Dan chegou logo com os pratos e a cerveja e enquanto eles comiam, a chuva começou a cair forte lá fora. Logo, algumas pessoas que pareciam estar fugindo da tempestade começaram a encher o pub.

- E ai? O que você decidiu?

- Decidi que está tudo bem, vamos seguir em frente e você, minha menininha vai me escutar e segurar este coração aqui. – Jack imitou o gesto de Clara, pegando sua mão e colocando-a sobre seu coração. - Porque ele está em suas mãos.

Em algum ponto entre a crise do início da tarde e aquele almoço tardio, o clima de lua de mel foi restabelecido e eles estavam novamente no céu. Fazendo planos, conversando e muitas vezes simplesmente mergulhados nos olhos um do outro. Aliás, estes silêncios chegavam a durar alguns minutos e muitas vezes embaraçavam as pessoas ao redor.

Um grupo de turistas brasileiros que tinha entrado no pub fugindo da chuva, tomou coragem e decidiu aproximar-se da mesa.
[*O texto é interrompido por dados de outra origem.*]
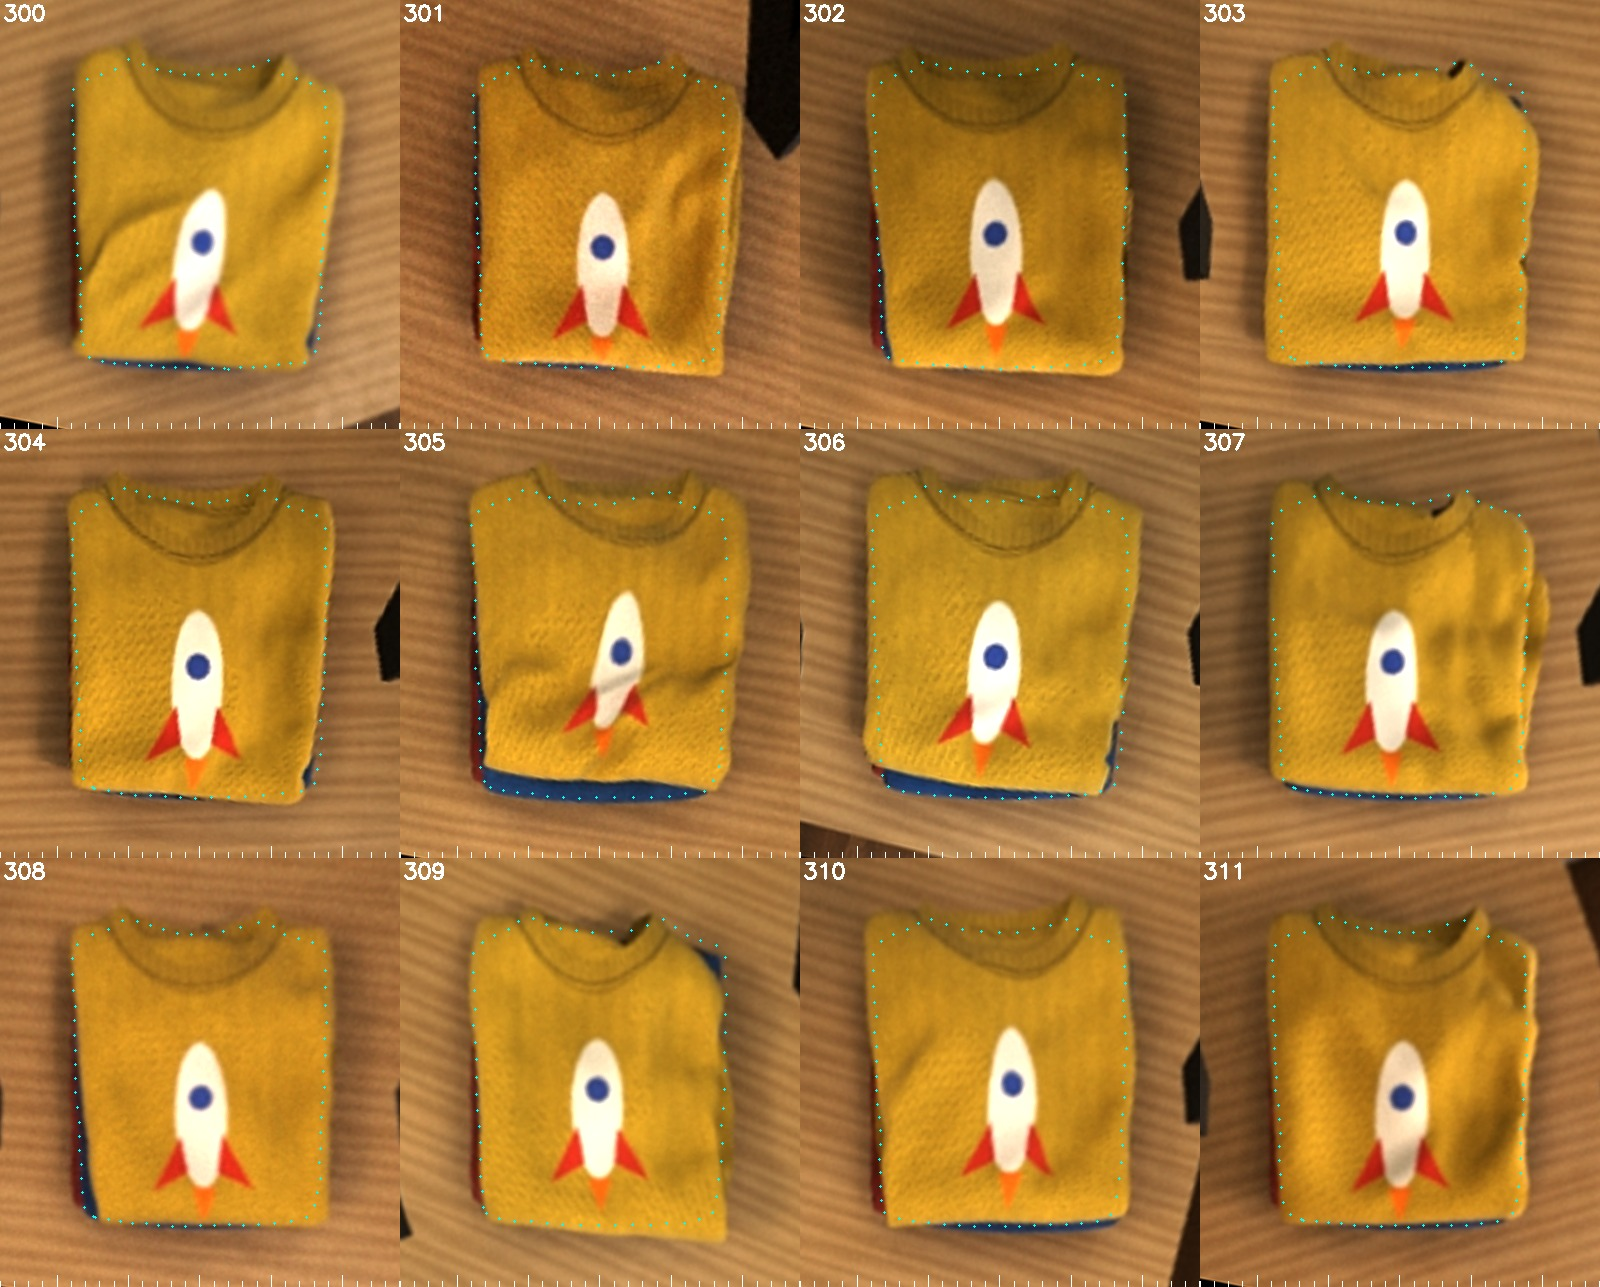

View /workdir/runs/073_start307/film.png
Jack recebeu-os bem, assinando autógrafos e posando para fotos. Clara por sua vez, pediu em português a eles que não postassem as fotos ou comentassem pela internet naquele momento, para que pudessem terminar a refeição em paz.

Eles atenderam ao pedido felizes por verem que seu ídolo de sempre estava namorando uma brasileira e imediatamente pediram convites para o show de Paris. Clara respondeu que estas coisas nunca chegavam às suas mãos, nem às de Jack e continuaram respondendo às perguntas dos fãs com muito bom humor.

Mas quando a chuva diminuiu, Jack e Clara se despediram e saíram rapidamente do pub. Ainda chovia, eles não tinham guarda-chuva e iriam chegar encharcados ao hotel, mesmo assim, andaram de volta abraçados, sem a mínima preocupação.

- Mais uma vez, você me faz andar na chuva, menininha. - disse Jack rindo no caminho.

- É só água, amor... Vamos, lá no hotel, nós tomamos um banho quentinho e depois eu seco seus cabelos com o secador.

- Hum... Gostei muito da ideia! Vamos apressar o passo que a gente chega mais rápido.